Next on our list is our second most popular game fish: the Rainbow Trout. One remarkable thing about these fish is there are two notable forms that exist in the Middle Fork and around the world: an anadromous form called steelhead and a freshwater form called rainbow trout. They are genetically identical, and it is a question of much research and significant debate as to why some Rainbows migrate to the ocean and others do not. To confuse matters further, it’s been shown that steelhead can have offspring that don’t migrate to the ocean, and resident ‘bows can have offspring that go on to be anadromous. Idaho River Journeys nymphing guru Montana Dave has more to say on the subject, but we’ll leave it there for now. In this portion of the article, we’ll focus on Rainbow Trout that live on the Middle Fork year-round. A staple of western fly fishing, the feisty Rainbow has a permanent place in most fly fishermen’s hearts.
Origin: Are Rainbow Trout native to Idaho? Yes and no. There is one line of Rainbows, called a Redband Trout, that evidence indicates has lived in Idaho for thousands of years. Clearly, these fish and their descendants are native and predate the arrival of European settlers.

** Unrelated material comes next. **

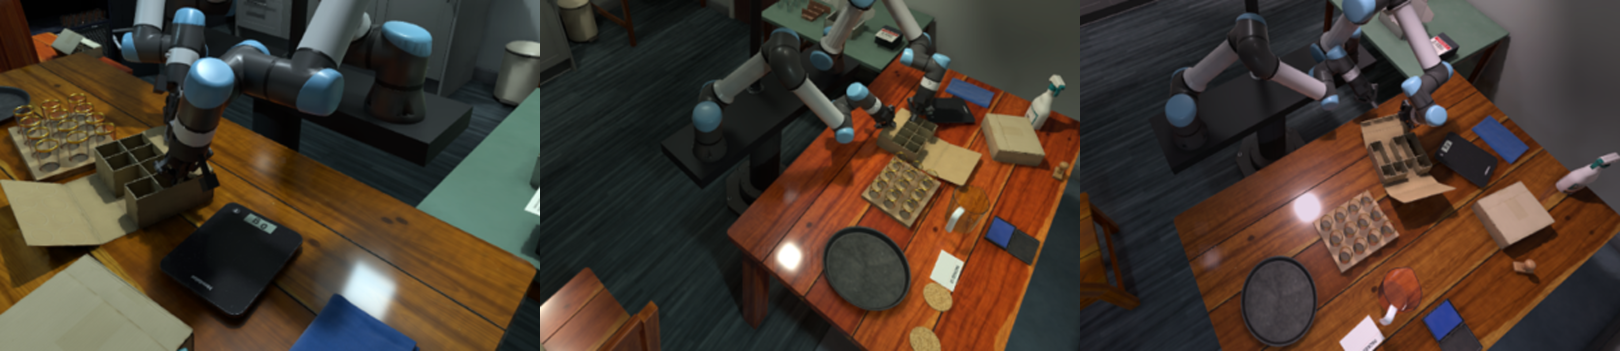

However, since settlers first arrived in Idaho there have been thousands of non-native Rainbow trout introduced into our lakes and streams for fishing, and these newcomers have interbred with the Redbands. Because of this, the Rainbows we find on the Middle Fork probably have some ancestors that evolved in Idaho streams for thousands of years and others that arrived much more recently.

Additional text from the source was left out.